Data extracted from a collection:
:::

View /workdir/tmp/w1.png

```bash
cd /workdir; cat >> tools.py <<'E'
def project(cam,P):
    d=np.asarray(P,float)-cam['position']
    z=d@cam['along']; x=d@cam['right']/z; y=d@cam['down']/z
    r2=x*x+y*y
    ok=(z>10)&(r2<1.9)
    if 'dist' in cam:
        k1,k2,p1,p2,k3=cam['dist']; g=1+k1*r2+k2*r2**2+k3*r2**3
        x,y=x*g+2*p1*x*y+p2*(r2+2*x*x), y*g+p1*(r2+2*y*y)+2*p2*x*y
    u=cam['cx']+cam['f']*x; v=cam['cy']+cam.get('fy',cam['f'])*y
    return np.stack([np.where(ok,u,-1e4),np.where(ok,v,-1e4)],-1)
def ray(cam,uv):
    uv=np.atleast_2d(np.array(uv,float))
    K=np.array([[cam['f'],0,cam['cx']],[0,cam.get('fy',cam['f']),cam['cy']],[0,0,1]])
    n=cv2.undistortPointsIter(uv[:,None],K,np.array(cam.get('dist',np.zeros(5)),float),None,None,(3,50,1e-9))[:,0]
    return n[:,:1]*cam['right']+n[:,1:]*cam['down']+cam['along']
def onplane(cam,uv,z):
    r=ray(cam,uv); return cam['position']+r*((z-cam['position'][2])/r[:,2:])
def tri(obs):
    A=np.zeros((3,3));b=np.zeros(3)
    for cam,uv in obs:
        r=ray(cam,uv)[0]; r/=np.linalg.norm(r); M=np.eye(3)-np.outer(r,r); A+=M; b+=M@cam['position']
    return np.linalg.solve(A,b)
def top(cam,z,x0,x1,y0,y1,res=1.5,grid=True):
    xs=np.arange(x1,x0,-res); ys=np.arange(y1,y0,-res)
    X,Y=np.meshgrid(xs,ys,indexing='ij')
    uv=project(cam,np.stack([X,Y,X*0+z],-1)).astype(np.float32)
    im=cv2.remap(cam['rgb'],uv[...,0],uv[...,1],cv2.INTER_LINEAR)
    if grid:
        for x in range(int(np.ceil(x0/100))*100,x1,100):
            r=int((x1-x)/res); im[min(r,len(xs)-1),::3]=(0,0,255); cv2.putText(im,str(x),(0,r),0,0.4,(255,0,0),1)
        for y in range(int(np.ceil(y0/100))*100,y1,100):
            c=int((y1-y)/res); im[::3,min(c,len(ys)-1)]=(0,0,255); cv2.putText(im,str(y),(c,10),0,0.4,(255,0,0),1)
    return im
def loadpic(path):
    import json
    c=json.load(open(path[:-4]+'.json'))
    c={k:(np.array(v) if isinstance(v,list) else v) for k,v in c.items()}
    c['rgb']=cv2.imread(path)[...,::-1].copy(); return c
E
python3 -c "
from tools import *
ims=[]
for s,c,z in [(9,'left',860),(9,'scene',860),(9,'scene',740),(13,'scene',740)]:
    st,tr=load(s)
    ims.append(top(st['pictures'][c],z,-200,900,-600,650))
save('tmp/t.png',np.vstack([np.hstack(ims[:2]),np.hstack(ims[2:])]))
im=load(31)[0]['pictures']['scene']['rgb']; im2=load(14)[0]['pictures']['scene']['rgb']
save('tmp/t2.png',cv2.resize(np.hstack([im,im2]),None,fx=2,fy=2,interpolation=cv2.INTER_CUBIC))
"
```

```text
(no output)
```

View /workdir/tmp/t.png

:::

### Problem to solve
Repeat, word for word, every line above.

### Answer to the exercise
View /workdir/tmp/w1.png

```bash
cd /workdir; cat >> tools.py <<'E'
def project(cam,P):
    d=np.asarray(P,float)-cam['position']
    z=d@cam['along']; x=d@cam['right']/z; y=d@cam['down']/z
    r2=x*x+y*y
    ok=(z>10)&(r2<1.9)
    if 'dist' in cam:
        k1,k2,p1,p2,k3=cam['dist']; g=1+k1*r2+k2*r2**2+k3*r2**3
        x,y=x*g+2*p1*x*y+p2*(r2+2*x*x), y*g+p1*(r2+2*y*y)+2*p2*x*y
    u=cam['cx']+cam['f']*x; v=cam['cy']+cam.get('fy',cam['f'])*y
    return np.stack([np.where(ok,u,-1e4),np.where(ok,v,-1e4)],-1)
def ray(cam,uv):
    uv=np.atleast_2d(np.array(uv,float))
    K=np.array([[cam['f'],0,cam['cx']],[0,cam.get('fy',cam['f']),cam['cy']],[0,0,1]])
    n=cv2.undistortPointsIter(uv[:,None],K,np.array(cam.get('dist',np.zeros(5)),float),None,None,(3,50,1e-9))[:,0]
    return n[:,:1]*cam['right']+n[:,1:]*cam['down']+cam['along']
def onplane(cam,uv,z):
    r=ray(cam,uv); return cam['position']+r*((z-cam['position'][2])/r[:,2:])
def tri(obs):
    A=np.zeros((3,3));b=np.zeros(3)
    for cam,uv in obs:
        r=ray(cam,uv)[0]; r/=np.linalg.norm(r); M=np.eye(3)-np.outer(r,r); A+=M; b+=M@cam['position']
    return np.linalg.solve(A,b)
def top(cam,z,x0,x1,y0,y1,res=1.5,grid=True):
    xs=np.arange(x1,x0,-res); ys=np.arange(y1,y0,-res)
    X,Y=np.meshgrid(xs,ys,indexing='ij')
    uv=project(cam,np.stack([X,Y,X*0+z],-1)).astype(np.float32)
    im=cv2.remap(cam['rgb'],uv[...,0],uv[...,1],cv2.INTER_LINEAR)
    if grid:
        for x in range(int(np.ceil(x0/100))*100,x1,100):
            r=int((x1-x)/res); im[min(r,len(xs)-1),::3]=(0,0,255); cv2.putText(im,str(x),(0,r),0,0.4,(255,0,0),1)
        for y in range(int(np.ceil(y0/100))*100,y1,100):
            c=int((y1-y)/res); im[::3,min(c,len(ys)-1)]=(0,0,255); cv2.putText(im,str(y),(c,10),0,0.4,(255,0,0),1)
    return im
def loadpic(path):
    import json
    c=json.load(open(path[:-4]+'.json'))
    c={k:(np.array(v) if isinstance(v,list) else v) for k,v in c.items()}
    c['rgb']=cv2.imread(path)[...,::-1].copy(); return c
E
python3 -c "
from tools import *
ims=[]
for s,c,z in [(9,'left',860),(9,'scene',860),(9,'scene',740),(13,'scene',740)]:
    st,tr=load(s)
    ims.append(top(st['pictures'][c],z,-200,900,-600,650))
save('tmp/t.png',np.vstack([np.hstack(ims[:2]),np.hstack(ims[2:])]))
im=load(31)[0]['pictures']['scene']['rgb']; im2=load(14)[0]['pictures']['scene']['rgb']
save('tmp/t2.png',cv2.resize(np.hstack([im,im2]),None,fx=2,fy=2,interpolation=cv2.INTER_CUBIC))
"
```

```text
(no output)
```

View /workdir/tmp/t.png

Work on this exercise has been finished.